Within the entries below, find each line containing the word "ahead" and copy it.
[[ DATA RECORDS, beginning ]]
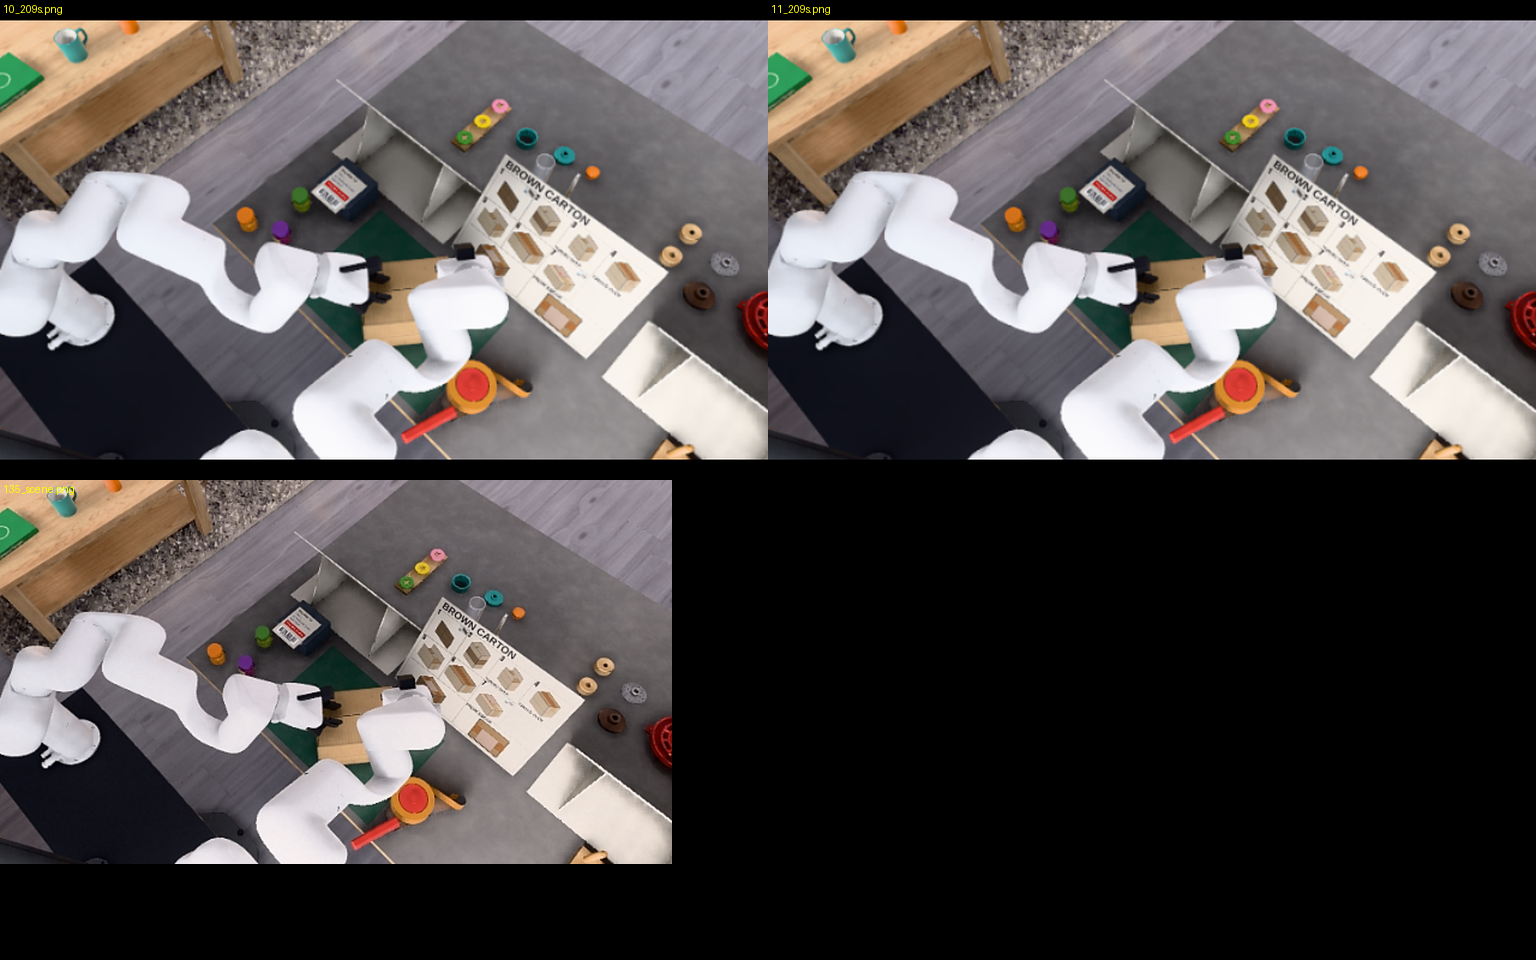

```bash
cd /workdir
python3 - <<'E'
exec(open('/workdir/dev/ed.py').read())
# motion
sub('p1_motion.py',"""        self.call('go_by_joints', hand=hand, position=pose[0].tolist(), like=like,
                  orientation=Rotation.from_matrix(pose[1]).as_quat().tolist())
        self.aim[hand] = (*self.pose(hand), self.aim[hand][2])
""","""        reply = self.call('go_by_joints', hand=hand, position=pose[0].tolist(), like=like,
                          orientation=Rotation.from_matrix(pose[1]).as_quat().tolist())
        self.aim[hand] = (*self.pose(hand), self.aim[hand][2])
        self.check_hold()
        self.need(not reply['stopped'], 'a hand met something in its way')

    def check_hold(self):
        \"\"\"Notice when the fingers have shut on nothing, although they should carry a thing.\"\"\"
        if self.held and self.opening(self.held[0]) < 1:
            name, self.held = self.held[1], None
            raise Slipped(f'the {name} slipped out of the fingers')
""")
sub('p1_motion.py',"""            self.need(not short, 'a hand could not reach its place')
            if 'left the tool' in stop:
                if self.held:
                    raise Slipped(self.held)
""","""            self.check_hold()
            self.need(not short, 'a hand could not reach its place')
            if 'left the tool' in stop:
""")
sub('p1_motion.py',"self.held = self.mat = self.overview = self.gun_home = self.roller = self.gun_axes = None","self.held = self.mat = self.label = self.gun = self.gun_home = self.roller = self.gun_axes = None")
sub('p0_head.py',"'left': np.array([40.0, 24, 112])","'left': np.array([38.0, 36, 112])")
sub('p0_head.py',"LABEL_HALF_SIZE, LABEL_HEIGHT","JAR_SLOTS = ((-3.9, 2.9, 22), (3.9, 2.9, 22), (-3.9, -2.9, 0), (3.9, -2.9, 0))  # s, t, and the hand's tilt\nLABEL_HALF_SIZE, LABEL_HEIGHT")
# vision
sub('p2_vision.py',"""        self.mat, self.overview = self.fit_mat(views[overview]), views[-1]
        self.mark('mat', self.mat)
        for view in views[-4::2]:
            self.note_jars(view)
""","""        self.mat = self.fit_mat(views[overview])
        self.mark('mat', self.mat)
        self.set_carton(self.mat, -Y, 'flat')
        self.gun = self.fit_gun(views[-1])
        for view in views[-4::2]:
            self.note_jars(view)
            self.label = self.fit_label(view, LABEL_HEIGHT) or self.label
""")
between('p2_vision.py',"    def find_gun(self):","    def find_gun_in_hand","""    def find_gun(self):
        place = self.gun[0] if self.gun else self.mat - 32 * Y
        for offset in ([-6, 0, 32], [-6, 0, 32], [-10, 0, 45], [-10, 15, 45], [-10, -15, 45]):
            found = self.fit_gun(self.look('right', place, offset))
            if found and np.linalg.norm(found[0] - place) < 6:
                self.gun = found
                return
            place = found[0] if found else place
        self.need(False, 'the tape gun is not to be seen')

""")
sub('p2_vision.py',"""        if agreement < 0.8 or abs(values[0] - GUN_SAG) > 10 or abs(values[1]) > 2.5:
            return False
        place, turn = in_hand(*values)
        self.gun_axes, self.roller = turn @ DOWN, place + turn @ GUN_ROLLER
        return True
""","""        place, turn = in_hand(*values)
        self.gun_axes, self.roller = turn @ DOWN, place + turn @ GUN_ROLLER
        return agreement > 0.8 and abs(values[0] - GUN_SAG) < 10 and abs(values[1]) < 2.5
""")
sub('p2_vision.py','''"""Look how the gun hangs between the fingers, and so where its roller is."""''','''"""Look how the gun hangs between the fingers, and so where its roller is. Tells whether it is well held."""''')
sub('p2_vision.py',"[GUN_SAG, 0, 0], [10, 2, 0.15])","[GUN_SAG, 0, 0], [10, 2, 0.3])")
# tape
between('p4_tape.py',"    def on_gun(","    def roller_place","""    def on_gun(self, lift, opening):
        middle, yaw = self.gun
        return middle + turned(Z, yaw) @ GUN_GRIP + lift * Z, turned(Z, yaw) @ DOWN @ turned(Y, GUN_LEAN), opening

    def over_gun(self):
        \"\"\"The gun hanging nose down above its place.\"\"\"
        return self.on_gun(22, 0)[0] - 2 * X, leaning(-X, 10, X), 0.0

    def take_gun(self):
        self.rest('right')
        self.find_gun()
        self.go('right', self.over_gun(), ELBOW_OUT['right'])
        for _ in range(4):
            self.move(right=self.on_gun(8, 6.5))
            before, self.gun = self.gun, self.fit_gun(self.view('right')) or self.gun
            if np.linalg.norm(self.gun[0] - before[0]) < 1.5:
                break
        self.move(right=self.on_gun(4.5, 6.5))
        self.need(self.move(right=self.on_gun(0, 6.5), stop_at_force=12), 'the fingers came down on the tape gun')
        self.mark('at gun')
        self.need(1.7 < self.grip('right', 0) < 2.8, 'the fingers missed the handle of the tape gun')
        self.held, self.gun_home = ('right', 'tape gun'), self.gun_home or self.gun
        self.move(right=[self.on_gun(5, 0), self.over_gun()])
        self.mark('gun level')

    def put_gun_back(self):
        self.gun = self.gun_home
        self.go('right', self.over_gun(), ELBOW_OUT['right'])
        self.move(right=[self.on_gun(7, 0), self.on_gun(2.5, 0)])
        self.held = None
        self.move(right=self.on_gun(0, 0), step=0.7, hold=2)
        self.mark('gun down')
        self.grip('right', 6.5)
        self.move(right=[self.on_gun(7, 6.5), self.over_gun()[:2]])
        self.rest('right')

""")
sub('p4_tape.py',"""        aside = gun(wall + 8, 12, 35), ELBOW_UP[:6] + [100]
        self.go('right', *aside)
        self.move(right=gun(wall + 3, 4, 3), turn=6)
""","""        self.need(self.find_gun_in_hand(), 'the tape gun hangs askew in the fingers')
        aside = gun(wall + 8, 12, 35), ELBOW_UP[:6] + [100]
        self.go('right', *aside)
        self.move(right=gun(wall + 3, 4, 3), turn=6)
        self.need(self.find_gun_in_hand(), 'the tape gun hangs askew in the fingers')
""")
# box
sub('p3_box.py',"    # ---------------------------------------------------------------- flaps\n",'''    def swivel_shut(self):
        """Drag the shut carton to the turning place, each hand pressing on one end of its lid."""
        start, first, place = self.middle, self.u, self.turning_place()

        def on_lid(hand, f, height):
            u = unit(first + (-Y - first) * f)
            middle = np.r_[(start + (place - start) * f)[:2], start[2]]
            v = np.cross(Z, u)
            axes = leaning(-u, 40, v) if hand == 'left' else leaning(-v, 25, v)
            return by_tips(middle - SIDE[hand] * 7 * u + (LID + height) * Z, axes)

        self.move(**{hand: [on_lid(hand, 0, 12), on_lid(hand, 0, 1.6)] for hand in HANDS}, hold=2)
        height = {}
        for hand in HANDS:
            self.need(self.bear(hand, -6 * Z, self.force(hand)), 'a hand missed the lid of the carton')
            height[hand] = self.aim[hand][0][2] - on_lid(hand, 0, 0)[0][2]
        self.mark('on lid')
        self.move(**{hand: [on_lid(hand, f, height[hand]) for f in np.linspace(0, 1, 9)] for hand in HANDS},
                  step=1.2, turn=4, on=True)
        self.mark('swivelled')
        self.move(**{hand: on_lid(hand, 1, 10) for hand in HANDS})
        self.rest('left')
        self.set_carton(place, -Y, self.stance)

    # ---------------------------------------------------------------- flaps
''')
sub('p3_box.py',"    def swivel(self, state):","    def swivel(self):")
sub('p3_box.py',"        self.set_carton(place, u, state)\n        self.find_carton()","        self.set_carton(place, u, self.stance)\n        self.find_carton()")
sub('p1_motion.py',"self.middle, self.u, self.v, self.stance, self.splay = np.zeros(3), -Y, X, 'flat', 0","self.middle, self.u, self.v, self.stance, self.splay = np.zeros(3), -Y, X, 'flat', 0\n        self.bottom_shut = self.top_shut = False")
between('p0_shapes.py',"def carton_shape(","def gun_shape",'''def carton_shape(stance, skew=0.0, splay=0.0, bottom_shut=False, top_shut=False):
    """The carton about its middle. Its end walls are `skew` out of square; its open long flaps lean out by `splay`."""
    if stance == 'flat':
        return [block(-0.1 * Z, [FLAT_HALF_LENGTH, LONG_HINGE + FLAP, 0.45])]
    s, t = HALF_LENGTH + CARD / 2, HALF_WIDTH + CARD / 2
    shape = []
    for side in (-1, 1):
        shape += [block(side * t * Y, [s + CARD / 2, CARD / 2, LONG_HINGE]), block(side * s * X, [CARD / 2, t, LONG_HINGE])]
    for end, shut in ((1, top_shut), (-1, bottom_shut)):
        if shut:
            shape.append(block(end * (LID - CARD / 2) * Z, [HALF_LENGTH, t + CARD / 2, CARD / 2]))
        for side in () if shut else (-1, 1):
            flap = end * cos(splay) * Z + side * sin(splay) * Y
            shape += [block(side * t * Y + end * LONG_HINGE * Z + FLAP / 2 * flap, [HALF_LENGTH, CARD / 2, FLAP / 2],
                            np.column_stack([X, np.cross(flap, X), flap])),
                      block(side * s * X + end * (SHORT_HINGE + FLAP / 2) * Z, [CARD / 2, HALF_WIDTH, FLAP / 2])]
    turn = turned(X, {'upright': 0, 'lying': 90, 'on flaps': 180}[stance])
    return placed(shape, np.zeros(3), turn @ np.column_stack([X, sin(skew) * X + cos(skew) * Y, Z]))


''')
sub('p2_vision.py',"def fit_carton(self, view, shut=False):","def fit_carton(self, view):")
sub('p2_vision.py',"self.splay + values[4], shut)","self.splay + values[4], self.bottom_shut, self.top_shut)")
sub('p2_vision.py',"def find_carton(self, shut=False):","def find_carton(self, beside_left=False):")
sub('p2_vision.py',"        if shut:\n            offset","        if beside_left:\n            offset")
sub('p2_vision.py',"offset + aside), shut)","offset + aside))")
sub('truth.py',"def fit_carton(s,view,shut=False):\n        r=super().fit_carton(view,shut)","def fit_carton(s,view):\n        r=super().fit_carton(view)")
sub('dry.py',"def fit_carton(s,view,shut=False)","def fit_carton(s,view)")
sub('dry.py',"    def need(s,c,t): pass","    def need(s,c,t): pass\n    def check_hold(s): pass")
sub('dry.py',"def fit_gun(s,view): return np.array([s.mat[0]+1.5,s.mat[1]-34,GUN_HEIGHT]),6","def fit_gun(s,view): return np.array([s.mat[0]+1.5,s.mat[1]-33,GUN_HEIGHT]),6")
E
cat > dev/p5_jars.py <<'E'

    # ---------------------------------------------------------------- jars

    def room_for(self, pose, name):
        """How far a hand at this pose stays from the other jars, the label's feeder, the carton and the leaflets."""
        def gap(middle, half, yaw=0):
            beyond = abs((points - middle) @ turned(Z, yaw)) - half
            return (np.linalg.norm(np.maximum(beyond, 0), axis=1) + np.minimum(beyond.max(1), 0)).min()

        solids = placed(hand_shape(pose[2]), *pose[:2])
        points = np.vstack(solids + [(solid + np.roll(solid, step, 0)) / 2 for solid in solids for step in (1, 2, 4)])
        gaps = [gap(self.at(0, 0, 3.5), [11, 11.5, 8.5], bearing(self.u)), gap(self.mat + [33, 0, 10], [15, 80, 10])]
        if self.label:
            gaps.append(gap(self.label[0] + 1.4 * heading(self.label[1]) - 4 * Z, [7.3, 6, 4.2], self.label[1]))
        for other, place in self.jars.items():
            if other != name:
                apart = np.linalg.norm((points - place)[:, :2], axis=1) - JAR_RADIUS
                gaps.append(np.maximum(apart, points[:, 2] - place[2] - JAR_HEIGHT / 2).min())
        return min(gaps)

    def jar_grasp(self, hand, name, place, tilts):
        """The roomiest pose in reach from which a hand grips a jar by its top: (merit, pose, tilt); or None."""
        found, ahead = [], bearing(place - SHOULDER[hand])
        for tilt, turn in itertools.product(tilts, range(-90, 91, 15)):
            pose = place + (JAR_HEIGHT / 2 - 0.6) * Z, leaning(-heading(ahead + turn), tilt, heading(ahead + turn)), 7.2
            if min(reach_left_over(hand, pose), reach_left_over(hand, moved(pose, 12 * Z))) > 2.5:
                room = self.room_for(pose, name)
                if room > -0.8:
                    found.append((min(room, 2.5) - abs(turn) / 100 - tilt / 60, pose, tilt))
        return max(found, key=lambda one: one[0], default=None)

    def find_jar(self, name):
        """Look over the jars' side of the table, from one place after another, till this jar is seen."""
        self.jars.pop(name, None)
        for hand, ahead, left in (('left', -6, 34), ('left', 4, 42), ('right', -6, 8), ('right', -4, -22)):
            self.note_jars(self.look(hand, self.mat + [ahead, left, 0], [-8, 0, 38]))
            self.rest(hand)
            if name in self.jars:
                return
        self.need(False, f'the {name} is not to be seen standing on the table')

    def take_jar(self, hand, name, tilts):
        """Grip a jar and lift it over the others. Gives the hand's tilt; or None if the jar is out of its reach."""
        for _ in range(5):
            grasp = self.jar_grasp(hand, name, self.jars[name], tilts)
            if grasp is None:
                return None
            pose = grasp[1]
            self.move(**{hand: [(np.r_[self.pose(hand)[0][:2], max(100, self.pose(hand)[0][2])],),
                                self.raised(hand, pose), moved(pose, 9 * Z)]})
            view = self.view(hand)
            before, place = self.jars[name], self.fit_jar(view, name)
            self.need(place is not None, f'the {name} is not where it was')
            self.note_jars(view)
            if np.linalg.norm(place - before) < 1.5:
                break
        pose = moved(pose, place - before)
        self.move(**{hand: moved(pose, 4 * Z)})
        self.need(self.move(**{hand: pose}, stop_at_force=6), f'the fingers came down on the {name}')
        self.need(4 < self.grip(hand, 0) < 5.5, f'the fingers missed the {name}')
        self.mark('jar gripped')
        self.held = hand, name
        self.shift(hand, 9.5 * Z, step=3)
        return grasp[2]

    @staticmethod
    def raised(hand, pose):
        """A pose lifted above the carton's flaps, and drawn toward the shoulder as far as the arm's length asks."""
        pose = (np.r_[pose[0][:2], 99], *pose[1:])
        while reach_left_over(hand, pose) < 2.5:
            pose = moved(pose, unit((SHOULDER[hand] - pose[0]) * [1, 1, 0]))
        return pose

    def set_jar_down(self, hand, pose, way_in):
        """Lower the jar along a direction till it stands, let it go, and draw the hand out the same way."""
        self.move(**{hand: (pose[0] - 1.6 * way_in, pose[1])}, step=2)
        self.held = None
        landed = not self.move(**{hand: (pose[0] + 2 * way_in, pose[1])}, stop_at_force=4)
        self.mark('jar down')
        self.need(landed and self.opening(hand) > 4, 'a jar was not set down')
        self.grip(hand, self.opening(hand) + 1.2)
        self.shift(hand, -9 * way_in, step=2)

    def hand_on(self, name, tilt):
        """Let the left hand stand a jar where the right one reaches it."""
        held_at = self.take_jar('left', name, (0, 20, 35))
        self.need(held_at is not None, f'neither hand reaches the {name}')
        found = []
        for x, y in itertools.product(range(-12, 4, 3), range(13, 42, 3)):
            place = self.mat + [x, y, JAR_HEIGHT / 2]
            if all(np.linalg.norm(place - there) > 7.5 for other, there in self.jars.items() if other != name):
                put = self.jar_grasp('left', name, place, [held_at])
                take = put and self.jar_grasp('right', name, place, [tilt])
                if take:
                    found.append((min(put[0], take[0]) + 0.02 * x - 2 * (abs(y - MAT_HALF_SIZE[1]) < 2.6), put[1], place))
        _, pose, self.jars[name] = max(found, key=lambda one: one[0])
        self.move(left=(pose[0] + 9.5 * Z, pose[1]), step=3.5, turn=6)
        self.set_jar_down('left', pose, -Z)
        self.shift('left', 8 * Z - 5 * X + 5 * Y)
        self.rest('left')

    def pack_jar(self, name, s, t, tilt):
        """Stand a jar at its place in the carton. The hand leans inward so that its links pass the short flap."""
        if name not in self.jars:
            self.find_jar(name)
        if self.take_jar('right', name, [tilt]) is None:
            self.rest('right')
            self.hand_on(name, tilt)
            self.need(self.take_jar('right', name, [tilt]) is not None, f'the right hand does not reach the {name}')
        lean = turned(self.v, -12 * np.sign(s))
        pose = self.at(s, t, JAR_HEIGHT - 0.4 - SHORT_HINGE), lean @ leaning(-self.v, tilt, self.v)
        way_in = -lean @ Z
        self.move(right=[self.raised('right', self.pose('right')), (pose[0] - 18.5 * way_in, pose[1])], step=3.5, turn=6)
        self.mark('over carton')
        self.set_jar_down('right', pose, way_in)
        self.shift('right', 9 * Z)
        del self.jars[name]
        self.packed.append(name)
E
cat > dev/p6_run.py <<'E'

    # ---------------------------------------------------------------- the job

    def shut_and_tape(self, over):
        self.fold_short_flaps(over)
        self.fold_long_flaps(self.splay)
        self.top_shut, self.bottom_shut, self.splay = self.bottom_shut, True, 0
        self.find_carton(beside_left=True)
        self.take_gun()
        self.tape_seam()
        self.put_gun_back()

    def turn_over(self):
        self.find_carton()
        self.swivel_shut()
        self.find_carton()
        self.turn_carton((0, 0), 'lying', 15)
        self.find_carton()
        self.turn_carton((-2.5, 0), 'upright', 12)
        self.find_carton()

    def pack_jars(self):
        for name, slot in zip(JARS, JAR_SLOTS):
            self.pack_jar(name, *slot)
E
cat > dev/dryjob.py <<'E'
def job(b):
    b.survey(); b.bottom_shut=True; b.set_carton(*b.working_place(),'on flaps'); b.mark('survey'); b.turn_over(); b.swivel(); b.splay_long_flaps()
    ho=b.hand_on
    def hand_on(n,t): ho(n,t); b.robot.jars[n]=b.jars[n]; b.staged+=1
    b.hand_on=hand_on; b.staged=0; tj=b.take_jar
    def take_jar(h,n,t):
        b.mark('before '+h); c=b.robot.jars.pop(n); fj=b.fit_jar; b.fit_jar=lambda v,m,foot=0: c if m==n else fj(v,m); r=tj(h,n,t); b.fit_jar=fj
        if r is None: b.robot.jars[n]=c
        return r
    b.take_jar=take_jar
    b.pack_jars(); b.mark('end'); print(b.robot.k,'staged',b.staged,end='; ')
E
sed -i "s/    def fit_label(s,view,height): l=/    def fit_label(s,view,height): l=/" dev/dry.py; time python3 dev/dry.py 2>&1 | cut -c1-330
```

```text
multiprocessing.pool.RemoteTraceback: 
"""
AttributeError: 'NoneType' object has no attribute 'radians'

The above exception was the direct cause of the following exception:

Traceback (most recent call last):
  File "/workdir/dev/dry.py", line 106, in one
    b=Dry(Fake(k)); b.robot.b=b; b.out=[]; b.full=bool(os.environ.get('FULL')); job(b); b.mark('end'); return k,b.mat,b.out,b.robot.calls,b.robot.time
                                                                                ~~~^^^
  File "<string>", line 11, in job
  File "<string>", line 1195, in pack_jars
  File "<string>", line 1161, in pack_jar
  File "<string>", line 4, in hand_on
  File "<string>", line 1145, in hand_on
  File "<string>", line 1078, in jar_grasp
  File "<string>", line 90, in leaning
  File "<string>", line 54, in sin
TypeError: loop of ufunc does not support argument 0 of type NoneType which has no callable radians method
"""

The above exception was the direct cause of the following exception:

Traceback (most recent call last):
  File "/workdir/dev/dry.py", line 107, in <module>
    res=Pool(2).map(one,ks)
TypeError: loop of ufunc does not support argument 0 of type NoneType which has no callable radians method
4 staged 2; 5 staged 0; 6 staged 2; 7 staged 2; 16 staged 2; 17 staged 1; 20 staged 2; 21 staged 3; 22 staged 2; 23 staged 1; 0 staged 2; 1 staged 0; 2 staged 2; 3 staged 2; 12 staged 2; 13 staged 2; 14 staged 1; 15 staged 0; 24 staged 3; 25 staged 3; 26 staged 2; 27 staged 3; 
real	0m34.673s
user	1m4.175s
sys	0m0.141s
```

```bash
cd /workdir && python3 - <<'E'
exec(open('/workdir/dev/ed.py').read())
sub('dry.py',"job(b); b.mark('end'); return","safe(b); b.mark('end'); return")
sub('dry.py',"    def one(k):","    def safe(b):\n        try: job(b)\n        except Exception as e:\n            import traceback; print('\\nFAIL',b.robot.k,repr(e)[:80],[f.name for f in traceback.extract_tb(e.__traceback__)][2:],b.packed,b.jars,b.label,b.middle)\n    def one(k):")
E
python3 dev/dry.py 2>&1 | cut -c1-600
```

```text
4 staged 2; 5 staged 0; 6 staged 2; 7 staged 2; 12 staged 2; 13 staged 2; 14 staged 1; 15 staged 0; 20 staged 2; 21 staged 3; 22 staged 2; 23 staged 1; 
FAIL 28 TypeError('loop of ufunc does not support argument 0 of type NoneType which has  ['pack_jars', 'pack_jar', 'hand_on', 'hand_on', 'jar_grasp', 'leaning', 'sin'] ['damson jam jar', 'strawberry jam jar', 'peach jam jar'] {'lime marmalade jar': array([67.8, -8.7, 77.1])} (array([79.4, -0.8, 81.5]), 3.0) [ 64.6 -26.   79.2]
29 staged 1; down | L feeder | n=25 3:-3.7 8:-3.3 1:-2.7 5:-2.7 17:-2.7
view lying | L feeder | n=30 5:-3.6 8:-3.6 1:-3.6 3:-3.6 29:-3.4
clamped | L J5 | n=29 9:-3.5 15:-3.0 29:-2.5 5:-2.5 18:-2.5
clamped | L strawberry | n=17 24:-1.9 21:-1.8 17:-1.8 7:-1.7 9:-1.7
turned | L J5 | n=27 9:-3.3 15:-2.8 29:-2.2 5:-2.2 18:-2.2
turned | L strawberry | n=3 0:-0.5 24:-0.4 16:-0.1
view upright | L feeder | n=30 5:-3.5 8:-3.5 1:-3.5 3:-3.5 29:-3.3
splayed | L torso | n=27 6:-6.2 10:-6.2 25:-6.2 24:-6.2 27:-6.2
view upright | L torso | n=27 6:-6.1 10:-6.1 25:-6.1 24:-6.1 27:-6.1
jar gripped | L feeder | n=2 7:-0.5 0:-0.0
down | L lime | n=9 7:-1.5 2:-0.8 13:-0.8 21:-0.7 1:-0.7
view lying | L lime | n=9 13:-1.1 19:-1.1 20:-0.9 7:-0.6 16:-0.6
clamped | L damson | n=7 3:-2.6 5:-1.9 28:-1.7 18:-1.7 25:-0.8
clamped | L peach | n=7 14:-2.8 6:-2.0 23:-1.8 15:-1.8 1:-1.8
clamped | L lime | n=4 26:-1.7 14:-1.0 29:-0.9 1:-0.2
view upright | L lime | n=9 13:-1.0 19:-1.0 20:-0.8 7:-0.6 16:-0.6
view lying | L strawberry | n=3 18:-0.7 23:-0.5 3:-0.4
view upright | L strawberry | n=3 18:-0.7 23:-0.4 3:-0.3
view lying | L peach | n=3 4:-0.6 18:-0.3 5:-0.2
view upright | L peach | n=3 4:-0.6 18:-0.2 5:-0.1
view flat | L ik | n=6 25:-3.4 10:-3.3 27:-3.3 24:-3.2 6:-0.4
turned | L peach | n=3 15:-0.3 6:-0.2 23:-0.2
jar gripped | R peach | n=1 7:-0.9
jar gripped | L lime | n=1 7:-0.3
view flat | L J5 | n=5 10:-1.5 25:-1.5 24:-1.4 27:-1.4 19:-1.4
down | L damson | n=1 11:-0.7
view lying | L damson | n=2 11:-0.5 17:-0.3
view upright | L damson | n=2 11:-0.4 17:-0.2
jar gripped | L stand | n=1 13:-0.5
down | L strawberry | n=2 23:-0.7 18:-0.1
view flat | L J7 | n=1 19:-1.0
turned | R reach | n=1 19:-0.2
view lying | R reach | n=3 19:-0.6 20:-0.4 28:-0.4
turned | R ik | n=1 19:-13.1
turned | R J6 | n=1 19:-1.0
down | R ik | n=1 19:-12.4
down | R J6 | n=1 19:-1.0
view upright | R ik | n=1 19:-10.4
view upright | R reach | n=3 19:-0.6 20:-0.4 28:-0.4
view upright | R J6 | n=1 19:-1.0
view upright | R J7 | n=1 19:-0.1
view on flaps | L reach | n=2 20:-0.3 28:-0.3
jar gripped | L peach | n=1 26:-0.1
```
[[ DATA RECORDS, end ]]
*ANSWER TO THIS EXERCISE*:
        found, ahead = [], bearing(place - SHOULDER[hand])
            pose = place + (JAR_HEIGHT / 2 - 0.6) * Z, leaning(-heading(ahead + turn), tilt, heading(ahead + turn)), 7.2
        for hand, ahead, left in (('left', -6, 34), ('left', 4, 42), ('right', -6, 8), ('right', -4, -22)):
            self.note_jars(self.look(hand, self.mat + [ahead, left, 0], [-8, 0, 38]))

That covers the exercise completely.